9. 運用イメージ(Phase 2 + 半自動運用時)

タイミング起きること誰が
火曜 リリースdevelop → master マージ(通常のリリース作業。追加作業なし)実装チーム
水曜 朝検知 Action が差分を発見し、影響機能リスト付き Issue を自動起票自動
水曜 午前Issue を受けて影響機能を再検証・カタログ更新 → push加藤(ローカル)
push 直後Pages が自動デプロイ、Issue に更新レポートを記録してクローズ自動

全自動化後は 3 行目も自動になり、リリース翌朝には更新済みカタログが公開されている状態になる。

10. リスクと対策

リスク対策
社外への情報露出(カタログは内部情報) リポは private・ページは noindex + 推測不能 URL を維持(現行と同等)。
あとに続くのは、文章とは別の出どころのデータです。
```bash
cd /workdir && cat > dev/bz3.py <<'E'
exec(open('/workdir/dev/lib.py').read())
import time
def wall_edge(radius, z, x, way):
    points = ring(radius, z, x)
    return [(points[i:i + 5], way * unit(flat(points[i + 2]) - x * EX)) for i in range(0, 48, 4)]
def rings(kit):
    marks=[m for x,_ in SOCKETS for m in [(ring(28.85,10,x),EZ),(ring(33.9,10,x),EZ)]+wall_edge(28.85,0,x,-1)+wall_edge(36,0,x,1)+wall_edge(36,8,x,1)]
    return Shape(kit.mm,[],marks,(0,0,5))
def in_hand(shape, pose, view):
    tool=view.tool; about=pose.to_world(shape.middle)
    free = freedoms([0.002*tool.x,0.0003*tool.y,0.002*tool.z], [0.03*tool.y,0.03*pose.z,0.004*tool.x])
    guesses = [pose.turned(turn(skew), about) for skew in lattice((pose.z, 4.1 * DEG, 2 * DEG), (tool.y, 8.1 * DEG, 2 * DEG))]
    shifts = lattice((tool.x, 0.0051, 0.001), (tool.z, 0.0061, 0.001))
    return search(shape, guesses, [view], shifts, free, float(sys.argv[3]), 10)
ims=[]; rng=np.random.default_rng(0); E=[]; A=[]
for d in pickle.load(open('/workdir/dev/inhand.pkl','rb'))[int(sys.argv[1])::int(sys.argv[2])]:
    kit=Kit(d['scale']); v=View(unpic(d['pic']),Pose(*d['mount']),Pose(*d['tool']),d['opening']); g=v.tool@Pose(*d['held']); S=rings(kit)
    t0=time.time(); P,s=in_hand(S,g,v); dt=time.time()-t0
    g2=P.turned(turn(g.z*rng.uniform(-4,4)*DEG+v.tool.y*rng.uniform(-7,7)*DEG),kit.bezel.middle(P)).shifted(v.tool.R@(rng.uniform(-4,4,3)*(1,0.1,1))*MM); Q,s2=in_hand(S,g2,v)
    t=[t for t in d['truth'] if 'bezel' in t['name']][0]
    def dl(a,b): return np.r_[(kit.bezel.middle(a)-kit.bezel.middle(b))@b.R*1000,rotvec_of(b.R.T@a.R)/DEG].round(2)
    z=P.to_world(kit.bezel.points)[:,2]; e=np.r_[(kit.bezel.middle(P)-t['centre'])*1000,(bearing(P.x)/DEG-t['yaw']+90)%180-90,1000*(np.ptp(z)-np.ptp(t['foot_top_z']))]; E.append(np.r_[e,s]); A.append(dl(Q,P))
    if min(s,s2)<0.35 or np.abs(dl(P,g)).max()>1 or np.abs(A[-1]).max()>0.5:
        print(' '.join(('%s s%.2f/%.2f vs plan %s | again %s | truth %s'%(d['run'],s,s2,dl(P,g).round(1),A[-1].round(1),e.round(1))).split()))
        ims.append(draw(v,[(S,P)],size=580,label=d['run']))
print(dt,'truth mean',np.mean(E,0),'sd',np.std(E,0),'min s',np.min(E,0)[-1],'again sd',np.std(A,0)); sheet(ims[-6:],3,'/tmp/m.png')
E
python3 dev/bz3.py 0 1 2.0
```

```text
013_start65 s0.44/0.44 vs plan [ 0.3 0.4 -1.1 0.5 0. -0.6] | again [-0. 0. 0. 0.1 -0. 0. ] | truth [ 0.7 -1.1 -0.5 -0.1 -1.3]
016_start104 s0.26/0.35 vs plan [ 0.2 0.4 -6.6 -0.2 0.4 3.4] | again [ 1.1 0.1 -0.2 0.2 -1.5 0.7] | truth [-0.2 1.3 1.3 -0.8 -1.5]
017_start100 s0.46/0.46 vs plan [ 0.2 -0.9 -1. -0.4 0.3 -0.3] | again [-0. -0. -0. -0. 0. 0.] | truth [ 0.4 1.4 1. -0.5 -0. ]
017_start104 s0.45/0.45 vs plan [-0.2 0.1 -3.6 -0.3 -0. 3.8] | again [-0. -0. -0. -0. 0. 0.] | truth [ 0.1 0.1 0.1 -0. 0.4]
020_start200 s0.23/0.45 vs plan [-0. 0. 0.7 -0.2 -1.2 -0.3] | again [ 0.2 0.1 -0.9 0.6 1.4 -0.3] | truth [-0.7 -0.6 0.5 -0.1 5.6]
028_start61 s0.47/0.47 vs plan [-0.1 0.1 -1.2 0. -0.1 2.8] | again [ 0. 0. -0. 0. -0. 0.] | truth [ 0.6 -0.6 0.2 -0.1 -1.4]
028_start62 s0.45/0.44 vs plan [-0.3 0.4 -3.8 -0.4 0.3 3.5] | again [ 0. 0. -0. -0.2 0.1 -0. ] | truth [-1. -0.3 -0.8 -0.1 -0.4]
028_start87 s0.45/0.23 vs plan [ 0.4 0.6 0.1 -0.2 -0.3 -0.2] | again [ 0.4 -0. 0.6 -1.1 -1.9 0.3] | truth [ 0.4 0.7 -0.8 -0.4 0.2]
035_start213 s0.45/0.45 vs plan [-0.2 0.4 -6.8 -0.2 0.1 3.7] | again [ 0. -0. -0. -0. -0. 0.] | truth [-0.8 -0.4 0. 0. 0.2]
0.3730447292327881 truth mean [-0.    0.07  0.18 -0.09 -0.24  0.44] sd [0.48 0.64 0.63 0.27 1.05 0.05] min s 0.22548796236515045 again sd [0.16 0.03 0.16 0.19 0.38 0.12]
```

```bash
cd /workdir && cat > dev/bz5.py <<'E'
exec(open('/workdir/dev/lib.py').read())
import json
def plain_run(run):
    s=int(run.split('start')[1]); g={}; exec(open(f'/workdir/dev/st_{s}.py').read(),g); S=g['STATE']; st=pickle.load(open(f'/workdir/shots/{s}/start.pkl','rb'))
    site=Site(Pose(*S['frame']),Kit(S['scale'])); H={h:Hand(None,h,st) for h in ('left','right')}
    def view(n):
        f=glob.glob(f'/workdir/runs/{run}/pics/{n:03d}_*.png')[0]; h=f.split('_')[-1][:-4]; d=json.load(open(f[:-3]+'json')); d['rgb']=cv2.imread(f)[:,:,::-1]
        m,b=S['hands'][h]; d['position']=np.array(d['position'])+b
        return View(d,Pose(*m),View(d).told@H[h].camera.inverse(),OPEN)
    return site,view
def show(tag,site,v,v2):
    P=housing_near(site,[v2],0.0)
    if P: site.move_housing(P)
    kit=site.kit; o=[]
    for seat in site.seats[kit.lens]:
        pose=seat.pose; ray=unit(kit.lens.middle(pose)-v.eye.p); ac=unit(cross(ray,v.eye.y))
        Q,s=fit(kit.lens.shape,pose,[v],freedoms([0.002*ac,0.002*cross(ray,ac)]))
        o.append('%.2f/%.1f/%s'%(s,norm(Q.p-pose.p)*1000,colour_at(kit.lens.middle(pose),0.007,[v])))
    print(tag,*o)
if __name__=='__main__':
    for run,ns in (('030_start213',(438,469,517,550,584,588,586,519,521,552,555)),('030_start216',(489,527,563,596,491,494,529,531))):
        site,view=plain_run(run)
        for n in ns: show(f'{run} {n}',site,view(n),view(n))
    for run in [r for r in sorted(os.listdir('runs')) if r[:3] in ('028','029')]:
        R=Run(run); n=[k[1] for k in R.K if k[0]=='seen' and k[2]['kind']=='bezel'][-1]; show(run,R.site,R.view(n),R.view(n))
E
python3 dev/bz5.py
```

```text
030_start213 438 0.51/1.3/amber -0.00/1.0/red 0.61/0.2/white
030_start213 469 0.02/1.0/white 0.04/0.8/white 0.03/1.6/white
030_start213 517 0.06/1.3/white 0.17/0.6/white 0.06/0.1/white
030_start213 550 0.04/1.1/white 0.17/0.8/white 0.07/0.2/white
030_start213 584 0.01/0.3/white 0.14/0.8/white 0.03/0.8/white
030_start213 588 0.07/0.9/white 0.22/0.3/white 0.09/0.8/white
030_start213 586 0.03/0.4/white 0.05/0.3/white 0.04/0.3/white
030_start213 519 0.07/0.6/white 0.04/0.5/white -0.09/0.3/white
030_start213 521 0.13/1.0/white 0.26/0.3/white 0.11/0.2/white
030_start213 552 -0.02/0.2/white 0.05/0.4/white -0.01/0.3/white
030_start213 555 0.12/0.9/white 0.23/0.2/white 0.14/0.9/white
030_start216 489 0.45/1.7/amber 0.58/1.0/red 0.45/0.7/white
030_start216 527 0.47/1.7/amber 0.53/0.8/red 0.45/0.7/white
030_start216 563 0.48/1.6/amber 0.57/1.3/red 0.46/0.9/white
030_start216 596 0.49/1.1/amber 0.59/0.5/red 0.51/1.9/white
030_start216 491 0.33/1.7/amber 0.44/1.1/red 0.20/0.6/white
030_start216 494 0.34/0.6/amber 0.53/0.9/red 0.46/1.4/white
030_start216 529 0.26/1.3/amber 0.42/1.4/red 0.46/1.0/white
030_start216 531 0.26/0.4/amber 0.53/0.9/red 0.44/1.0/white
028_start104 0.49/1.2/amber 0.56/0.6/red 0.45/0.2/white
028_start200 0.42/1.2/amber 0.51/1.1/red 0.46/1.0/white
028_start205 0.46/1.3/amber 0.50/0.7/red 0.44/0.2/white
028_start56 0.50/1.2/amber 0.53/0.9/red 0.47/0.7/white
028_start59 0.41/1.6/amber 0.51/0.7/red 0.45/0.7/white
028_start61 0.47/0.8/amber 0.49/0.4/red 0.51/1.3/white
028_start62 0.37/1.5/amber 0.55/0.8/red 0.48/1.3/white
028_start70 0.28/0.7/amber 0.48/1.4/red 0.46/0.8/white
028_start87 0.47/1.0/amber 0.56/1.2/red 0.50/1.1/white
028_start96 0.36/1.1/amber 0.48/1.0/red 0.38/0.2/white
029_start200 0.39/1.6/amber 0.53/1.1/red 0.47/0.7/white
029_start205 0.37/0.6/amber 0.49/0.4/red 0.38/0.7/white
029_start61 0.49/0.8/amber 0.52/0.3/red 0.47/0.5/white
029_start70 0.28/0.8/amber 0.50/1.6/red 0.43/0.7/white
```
より堅くする場合は Cloudflare Access でメール制限(任意・オンクラスアカウント移行後に選択可)
検知の見逃し(逆引き表に無い新規ファイル) 既存機能に紐づかない差分は「新機能候補」として Issue に必ず列挙し、機械判定でこぼさない。新機能かどうかの判断は AI/人が行う
コード行番号のずれ(master が進むと根拠の file:line がずれる) 更新した機能は新コミット基準で根拠を引き直す。未更新機能は「基準コミット時点の行番号」として README に明記(現行運用の踏襲)
デプロイの未完了(過去に公開版が5日間古いままの事故) Pages Git 連携により「push = デプロイ」になり、手動デプロイの完了確認漏れという事故要因自体が消える

11. 未決事項

本設計書は方針決定後、カタログリポ内(docs/)へ移して管理する。